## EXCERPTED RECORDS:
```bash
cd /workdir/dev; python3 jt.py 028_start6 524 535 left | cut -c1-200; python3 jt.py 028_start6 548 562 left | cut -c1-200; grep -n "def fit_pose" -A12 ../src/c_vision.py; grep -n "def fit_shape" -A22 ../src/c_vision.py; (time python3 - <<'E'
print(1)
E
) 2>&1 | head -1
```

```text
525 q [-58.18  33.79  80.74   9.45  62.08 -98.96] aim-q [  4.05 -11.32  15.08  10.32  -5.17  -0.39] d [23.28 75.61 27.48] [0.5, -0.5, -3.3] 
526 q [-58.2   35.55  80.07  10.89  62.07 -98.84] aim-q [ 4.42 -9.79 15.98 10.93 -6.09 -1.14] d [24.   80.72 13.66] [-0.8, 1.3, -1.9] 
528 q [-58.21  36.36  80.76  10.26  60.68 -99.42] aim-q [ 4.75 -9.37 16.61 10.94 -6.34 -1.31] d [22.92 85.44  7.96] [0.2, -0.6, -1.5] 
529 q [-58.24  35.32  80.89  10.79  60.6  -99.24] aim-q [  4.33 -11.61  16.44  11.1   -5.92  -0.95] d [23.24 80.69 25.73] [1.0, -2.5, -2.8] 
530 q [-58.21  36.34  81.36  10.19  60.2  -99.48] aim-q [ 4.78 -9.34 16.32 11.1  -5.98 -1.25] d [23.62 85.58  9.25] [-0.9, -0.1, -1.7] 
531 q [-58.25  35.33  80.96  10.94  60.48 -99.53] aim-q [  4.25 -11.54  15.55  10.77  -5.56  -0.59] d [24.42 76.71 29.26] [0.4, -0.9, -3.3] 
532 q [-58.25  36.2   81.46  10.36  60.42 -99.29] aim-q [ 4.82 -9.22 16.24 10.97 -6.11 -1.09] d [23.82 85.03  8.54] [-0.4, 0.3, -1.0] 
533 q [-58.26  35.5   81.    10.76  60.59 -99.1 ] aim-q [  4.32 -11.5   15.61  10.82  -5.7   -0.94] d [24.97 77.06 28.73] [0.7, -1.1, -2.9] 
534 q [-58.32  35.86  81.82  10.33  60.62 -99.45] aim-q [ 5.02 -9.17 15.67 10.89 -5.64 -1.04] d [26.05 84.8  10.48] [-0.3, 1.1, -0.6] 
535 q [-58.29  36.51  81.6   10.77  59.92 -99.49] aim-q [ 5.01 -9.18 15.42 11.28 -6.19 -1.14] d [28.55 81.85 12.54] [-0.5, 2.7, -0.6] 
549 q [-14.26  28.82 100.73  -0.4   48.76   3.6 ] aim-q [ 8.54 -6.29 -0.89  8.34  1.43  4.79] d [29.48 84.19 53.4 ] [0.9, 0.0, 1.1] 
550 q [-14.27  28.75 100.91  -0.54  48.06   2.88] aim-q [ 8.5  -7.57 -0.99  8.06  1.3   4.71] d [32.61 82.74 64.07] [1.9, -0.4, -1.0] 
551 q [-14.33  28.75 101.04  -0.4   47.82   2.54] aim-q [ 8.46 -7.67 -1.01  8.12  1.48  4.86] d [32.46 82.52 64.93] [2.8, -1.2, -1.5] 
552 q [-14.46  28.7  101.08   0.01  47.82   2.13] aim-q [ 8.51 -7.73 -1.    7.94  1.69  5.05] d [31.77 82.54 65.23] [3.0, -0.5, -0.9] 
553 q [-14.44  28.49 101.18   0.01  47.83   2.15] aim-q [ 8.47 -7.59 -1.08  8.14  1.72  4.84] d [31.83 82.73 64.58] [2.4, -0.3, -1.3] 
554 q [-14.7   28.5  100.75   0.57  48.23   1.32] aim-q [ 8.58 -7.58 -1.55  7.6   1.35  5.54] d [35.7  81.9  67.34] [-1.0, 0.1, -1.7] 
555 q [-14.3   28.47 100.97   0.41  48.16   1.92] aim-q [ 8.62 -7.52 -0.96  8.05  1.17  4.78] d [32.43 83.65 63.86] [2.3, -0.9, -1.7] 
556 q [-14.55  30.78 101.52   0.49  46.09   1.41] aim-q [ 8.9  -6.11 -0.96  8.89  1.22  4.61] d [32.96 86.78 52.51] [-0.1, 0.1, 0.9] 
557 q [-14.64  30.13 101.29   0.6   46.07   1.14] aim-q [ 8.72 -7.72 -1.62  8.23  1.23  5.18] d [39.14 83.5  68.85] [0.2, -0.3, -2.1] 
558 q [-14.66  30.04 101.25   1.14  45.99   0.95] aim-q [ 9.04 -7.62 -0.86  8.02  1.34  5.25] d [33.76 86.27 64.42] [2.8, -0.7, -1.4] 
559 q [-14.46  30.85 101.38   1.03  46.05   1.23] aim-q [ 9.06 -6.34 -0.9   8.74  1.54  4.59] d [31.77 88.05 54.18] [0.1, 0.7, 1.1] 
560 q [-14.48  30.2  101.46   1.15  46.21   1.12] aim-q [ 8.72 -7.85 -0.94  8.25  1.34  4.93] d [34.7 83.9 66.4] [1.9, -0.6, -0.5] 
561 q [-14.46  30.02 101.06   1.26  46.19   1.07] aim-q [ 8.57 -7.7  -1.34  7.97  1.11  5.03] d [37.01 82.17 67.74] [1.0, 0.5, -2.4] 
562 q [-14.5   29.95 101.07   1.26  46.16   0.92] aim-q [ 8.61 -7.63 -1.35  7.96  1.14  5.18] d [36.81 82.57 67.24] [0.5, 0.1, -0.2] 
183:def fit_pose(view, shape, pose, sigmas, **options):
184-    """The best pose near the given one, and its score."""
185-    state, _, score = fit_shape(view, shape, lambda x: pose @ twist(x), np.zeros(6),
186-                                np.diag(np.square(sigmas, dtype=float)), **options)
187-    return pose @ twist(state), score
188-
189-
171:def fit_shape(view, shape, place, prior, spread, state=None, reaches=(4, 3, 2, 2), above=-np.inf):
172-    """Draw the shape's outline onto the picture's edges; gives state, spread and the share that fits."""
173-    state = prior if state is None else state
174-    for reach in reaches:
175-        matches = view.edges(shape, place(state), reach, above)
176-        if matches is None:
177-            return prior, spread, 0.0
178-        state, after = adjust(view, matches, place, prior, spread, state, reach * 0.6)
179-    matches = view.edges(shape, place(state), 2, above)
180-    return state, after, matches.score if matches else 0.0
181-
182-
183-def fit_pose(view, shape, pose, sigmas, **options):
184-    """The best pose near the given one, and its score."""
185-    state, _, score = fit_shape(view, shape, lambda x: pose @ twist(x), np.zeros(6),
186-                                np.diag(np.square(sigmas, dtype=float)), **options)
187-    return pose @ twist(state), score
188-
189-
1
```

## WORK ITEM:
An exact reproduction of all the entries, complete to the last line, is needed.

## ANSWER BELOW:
```bash
cd /workdir/dev; python3 jt.py 028_start6 524 535 left | cut -c1-200; python3 jt.py 028_start6 548 562 left | cut -c1-200; grep -n "def fit_pose" -A12 ../src/c_vision.py; grep -n "def fit_shape" -A22 ../src/c_vision.py; (time python3 - <<'E'
print(1)
E
) 2>&1 | head -1
```

```text
525 q [-58.18  33.79  80.74   9.45  62.08 -98.96] aim-q [  4.05 -11.32  15.08  10.32  -5.17  -0.39] d [23.28 75.61 27.48] [0.5, -0.5, -3.3] 
526 q [-58.2   35.55  80.07  10.89  62.07 -98.84] aim-q [ 4.42 -9.79 15.98 10.93 -6.09 -1.14] d [24.   80.72 13.66] [-0.8, 1.3, -1.9] 
528 q [-58.21  36.36  80.76  10.26  60.68 -99.42] aim-q [ 4.75 -9.37 16.61 10.94 -6.34 -1.31] d [22.92 85.44  7.96] [0.2, -0.6, -1.5] 
529 q [-58.24  35.32  80.89  10.79  60.6  -99.24] aim-q [  4.33 -11.61  16.44  11.1   -5.92  -0.95] d [23.24 80.69 25.73] [1.0, -2.5, -2.8] 
530 q [-58.21  36.34  81.36  10.19  60.2  -99.48] aim-q [ 4.78 -9.34 16.32 11.1  -5.98 -1.25] d [23.62 85.58  9.25] [-0.9, -0.1, -1.7] 
531 q [-58.25  35.33  80.96  10.94  60.48 -99.53] aim-q [  4.25 -11.54  15.55  10.77  -5.56  -0.59] d [24.42 76.71 29.26] [0.4, -0.9, -3.3] 
532 q [-58.25  36.2   81.46  10.36  60.42 -99.29] aim-q [ 4.82 -9.22 16.24 10.97 -6.11 -1.09] d [23.82 85.03  8.54] [-0.4, 0.3, -1.0] 
533 q [-58.26  35.5   81.    10.76  60.59 -99.1 ] aim-q [  4.32 -11.5   15.61  10.82  -5.7   -0.94] d [24.97 77.06 28.73] [0.7, -1.1, -2.9] 
534 q [-58.32  35.86  81.82  10.33  60.62 -99.45] aim-q [ 5.02 -9.17 15.67 10.89 -5.64 -1.04] d [26.05 84.8  10.48] [-0.3, 1.1, -0.6] 
535 q [-58.29  36.51  81.6   10.77  59.92 -99.49] aim-q [ 5.01 -9.18 15.42 11.28 -6.19 -1.14] d [28.55 81.85 12.54] [-0.5, 2.7, -0.6] 
549 q [-14.26  28.82 100.73  -0.4   48.76   3.6 ] aim-q [ 8.54 -6.29 -0.89  8.34  1.43  4.79] d [29.48 84.19 53.4 ] [0.9, 0.0, 1.1] 
550 q [-14.27  28.75 100.91  -0.54  48.06   2.88] aim-q [ 8.5  -7.57 -0.99  8.06  1.3   4.71] d [32.61 82.74 64.07] [1.9, -0.4, -1.0] 
551 q [-14.33  28.75 101.04  -0.4   47.82   2.54] aim-q [ 8.46 -7.67 -1.01  8.12  1.48  4.86] d [32.46 82.52 64.93] [2.8, -1.2, -1.5] 
552 q [-14.46  28.7  101.08   0.01  47.82   2.13] aim-q [ 8.51 -7.73 -1.    7.94  1.69  5.05] d [31.77 82.54 65.23] [3.0, -0.5, -0.9] 
553 q [-14.44  28.49 101.18   0.01  47.83   2.15] aim-q [ 8.47 -7.59 -1.08  8.14  1.72  4.84] d [31.83 82.73 64.58] [2.4, -0.3, -1.3] 
554 q [-14.7   28.5  100.75   0.57  48.23   1.32] aim-q [ 8.58 -7.58 -1.55  7.6   1.35  5.54] d [35.7  81.9  67.34] [-1.0, 0.1, -1.7] 
555 q [-14.3   28.47 100.97   0.41  48.16   1.92] aim-q [ 8.62 -7.52 -0.96  8.05  1.17  4.78] d [32.43 83.65 63.86] [2.3, -0.9, -1.7] 
556 q [-14.55  30.78 101.52   0.49  46.09   1.41] aim-q [ 8.9  -6.11 -0.96  8.89  1.22  4.61] d [32.96 86.78 52.51] [-0.1, 0.1, 0.9] 
557 q [-14.64  30.13 101.29   0.6   46.07   1.14] aim-q [ 8.72 -7.72 -1.62  8.23  1.23  5.18] d [39.14 83.5  68.85] [0.2, -0.3, -2.1] 
558 q [-14.66  30.04 101.25   1.14  45.99   0.95] aim-q [ 9.04 -7.62 -0.86  8.02  1.34  5.25] d [33.76 86.27 64.42] [2.8, -0.7, -1.4] 
559 q [-14.46  30.85 101.38   1.03  46.05   1.23] aim-q [ 9.06 -6.34 -0.9   8.74  1.54  4.59] d [31.77 88.05 54.18] [0.1, 0.7, 1.1] 
560 q [-14.48  30.2  101.46   1.15  46.21   1.12] aim-q [ 8.72 -7.85 -0.94  8.25  1.34  4.93] d [34.7 83.9 66.4] [1.9, -0.6, -0.5] 
561 q [-14.46  30.02 101.06   1.26  46.19   1.07] aim-q [ 8.57 -7.7  -1.34  7.97  1.11  5.03] d [37.01 82.17 67.74] [1.0, 0.5, -2.4] 
562 q [-14.5   29.95 101.07   1.26  46.16   0.92] aim-q [ 8.61 -7.63 -1.35  7.96  1.14  5.18] d [36.81 82.57 67.24] [0.5, 0.1, -0.2] 
183:def fit_pose(view, shape, pose, sigmas, **options):
184-    """The best pose near the given one, and its score."""
185-    state, _, score = fit_shape(view, shape, lambda x: pose @ twist(x), np.zeros(6),
186-                                np.diag(np.square(sigmas, dtype=float)), **options)
187-    return pose @ twist(state), score
188-
189-
171:def fit_shape(view, shape, place, prior, spread, state=None, reaches=(4, 3, 2, 2), above=-np.inf):
172-    """Draw the shape's outline onto the picture's edges; gives state, spread and the share that fits."""
173-    state = prior if state is None else state
174-    for reach in reaches:
175-        matches = view.edges(shape, place(state), reach, above)
176-        if matches is None:
177-            return prior, spread, 0.0
178-        state, after = adjust(view, matches, place, prior, spread, state, reach * 0.6)
179-    matches = view.edges(shape, place(state), 2, above)
180-    return state, after, matches.score if matches else 0.0
181-
182-
183-def fit_pose(view, shape, pose, sigmas, **options):
184-    """The best pose near the given one, and its score."""
185-    state, _, score = fit_shape(view, shape, lambda x: pose @ twist(x), np.zeros(6),
186-                                np.diag(np.square(sigmas, dtype=float)), **options)
187-    return pose @ twist(state), score
188-
189-
1
```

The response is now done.